Calculation on the cell viability:

$${\text{Cell}}\,\,{\text{viability}}\,,\,\% = \frac{{{\text{Absorbance}}\,\,{\text{of}}\,\,{\text{sample}}}}{{{\text{Absorbance}}\,\,{\text{of}}\,\,{\text{blank}}}} \times 100$$
(12)

Cells imaging

An N-Hydroxysuccinimide (NHS)-fluorescein was used for staining the NPfTX and NPTX NPs at a half-maximum inhibitory concentration (IC50) value of 500 μg/ml followed the IC50 value of the NPfTx NPs interacting with MCF-cells at 24 h. The test was conducted following the Thermo Scientific standard protocol method (2082.1 46409 46410) for NHS-Fluroscein antibody labeling60. A total of 2000 μl solution composed of 17.24 μl of 2.55 × 10–5 mmol of NHS-fluorescein, a 210 μl of NPfTX solution, a 160 μl of conjugate buffer, and a 1613 μl of complete media was prepared in a 2 ml microcentrifuge tube for staining the NPfTX NPs. For staining the NPTX NPs, a total of 2000 μl solution composed of 5.10 μl of 7.53 × 10–6 mmol of NHS-fluorescein, 52.80 μl of nanoparticle solution, 160 μl of conjugate buffer, and 1782 μl of complete media was prepared in a 2 ml microcentrifuge tube.
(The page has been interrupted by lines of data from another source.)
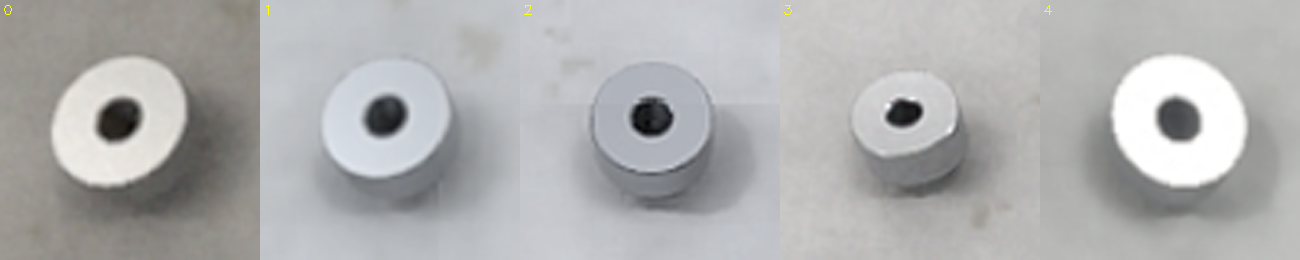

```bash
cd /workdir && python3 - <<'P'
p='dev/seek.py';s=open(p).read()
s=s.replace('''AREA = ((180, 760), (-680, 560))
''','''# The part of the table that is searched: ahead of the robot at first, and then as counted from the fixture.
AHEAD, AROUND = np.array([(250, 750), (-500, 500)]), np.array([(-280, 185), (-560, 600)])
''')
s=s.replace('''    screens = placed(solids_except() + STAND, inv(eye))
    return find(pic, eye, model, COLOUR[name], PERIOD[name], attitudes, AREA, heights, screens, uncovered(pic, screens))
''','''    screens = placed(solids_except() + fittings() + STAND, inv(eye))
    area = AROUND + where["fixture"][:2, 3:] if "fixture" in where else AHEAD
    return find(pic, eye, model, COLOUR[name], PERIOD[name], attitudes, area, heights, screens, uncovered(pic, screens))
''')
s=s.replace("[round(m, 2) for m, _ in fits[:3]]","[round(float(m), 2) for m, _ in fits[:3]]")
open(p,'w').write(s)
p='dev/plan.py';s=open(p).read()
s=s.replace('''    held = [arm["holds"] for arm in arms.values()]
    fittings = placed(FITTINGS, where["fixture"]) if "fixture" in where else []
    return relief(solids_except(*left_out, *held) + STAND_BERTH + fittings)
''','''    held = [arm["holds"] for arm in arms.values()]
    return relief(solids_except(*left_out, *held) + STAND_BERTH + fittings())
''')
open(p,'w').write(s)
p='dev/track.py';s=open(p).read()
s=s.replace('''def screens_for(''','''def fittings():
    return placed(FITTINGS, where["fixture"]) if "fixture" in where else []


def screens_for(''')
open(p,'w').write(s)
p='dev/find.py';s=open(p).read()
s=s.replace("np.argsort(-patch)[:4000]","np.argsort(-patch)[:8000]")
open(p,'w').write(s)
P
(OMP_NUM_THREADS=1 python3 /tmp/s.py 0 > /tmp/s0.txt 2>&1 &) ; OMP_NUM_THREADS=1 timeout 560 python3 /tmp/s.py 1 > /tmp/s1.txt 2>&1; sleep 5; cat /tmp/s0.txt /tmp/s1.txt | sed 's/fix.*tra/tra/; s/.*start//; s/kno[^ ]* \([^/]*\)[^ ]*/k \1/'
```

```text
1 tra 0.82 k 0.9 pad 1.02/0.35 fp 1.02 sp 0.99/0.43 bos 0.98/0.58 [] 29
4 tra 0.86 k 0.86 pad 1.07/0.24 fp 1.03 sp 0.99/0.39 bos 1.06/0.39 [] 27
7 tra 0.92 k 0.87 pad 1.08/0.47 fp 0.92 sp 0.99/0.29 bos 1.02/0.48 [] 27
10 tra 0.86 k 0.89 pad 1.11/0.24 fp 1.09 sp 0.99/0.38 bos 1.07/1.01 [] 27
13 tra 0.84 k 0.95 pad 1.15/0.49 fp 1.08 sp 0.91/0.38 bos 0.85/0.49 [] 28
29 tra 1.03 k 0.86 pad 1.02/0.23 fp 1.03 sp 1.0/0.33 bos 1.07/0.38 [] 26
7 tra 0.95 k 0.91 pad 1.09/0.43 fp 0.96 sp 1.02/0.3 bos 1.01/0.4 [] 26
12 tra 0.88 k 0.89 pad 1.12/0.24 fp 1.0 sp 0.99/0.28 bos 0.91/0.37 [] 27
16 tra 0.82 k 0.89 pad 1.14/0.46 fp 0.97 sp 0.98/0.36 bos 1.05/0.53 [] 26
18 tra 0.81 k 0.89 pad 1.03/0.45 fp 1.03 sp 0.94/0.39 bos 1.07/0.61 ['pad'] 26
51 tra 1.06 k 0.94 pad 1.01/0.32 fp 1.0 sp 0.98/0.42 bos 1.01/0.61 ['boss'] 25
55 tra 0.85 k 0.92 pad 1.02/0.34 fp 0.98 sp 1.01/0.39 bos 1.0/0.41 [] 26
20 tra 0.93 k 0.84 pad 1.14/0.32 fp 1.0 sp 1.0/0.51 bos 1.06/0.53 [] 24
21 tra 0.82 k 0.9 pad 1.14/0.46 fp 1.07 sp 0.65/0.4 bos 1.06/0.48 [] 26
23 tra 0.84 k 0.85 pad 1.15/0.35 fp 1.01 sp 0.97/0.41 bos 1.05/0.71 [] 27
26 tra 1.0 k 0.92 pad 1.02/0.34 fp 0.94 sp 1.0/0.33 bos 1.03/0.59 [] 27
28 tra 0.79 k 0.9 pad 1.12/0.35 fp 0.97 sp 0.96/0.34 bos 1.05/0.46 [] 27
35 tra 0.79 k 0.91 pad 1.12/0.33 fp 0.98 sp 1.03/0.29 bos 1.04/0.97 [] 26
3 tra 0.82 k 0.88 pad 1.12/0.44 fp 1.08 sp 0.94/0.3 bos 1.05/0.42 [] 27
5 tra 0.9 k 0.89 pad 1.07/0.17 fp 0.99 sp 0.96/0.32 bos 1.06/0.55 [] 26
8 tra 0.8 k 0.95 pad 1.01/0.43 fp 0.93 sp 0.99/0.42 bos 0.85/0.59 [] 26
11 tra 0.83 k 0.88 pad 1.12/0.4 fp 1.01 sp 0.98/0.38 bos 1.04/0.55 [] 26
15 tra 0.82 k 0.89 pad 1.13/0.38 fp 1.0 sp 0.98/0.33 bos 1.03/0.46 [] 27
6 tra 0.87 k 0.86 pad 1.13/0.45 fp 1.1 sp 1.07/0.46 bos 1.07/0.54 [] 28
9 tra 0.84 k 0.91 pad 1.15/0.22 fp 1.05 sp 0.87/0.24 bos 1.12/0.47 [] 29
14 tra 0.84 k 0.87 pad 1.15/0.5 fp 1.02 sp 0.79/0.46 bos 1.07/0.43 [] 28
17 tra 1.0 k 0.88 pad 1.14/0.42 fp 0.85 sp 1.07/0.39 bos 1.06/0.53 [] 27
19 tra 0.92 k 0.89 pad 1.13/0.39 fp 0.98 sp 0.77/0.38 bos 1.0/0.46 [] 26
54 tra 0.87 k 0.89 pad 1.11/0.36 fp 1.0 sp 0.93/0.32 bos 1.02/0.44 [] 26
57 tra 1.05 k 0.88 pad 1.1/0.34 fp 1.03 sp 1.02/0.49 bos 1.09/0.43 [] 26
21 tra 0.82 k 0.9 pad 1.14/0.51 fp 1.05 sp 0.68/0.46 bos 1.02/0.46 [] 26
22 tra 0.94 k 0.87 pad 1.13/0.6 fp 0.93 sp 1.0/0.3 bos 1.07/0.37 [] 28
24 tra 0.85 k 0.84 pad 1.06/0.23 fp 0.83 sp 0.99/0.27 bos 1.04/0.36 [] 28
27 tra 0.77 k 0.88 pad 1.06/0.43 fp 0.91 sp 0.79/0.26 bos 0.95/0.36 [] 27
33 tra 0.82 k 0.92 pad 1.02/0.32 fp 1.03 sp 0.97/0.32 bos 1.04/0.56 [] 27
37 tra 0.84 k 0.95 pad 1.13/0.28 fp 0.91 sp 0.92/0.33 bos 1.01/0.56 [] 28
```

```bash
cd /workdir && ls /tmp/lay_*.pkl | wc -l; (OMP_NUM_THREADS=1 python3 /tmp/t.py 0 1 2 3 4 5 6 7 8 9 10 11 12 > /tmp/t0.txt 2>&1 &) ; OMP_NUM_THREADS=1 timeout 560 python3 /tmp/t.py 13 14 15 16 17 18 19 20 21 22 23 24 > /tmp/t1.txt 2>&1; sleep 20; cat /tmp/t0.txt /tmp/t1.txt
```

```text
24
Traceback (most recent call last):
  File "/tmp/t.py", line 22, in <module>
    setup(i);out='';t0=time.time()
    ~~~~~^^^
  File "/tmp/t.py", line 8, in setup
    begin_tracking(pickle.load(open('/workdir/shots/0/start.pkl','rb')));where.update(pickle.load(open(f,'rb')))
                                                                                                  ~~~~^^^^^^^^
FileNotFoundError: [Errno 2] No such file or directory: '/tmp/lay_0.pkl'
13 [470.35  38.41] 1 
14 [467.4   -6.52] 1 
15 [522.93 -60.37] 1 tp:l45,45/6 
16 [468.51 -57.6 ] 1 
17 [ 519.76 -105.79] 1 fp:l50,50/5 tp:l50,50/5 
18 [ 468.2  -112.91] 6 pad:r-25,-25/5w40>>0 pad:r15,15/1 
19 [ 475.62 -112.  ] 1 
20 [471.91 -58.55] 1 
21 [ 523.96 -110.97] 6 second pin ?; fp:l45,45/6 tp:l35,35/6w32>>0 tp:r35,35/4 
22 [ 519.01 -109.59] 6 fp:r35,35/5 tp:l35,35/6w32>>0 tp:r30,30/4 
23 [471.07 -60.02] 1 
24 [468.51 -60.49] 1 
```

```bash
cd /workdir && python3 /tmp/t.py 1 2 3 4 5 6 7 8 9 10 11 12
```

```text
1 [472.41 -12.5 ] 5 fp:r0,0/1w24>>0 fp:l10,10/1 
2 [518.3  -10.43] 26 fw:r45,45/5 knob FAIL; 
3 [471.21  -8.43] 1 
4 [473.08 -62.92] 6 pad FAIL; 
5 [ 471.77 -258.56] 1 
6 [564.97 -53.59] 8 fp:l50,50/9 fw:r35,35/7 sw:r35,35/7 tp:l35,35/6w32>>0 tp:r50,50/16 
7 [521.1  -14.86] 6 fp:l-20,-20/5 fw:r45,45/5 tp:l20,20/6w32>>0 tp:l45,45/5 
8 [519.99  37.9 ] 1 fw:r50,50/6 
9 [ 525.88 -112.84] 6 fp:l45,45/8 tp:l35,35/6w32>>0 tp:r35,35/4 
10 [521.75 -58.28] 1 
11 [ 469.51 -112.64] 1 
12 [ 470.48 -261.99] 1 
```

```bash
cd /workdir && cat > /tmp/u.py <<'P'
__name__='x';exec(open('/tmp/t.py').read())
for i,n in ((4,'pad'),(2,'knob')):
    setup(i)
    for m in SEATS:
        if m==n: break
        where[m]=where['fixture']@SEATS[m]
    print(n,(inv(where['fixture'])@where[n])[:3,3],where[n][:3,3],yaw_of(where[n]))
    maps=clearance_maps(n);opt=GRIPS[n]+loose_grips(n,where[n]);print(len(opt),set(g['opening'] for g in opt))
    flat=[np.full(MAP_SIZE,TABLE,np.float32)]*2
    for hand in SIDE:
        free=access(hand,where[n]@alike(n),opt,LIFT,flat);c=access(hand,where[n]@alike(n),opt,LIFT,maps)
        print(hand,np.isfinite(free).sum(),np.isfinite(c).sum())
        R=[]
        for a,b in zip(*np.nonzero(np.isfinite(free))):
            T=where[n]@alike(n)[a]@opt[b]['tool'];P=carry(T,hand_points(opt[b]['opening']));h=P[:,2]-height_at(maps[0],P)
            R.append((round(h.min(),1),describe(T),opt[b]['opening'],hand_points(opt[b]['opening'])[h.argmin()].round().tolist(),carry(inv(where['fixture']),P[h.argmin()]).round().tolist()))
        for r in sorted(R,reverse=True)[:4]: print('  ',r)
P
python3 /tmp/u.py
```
These stained nanoparticle solutions were vortexed and incubated for 1 h at room temperature. Afterwards, any excess NHS-fluorescent dye in the stained NPs was removed using the dialysis technique and the figures of the experimental setup were displays in Supplementary Fig. S2. The sample solution was transferred to a single Slide-A-Lyser MINI Dialysis unit, which was floating in a dark container with at least 100 ml of PBS to protect the NHS from light. The samples were dialysed for 24 h at room temperature. Subsequently, the sample solutions were removed from the dialysis unit and transferred to a 2 ml microcentrifuge tube. These sample solutions composed of NHS- fluorescein stained NPs were used for cellular imaging by using the Image Xpress Micro High Content Screening (Molecular Devices) system.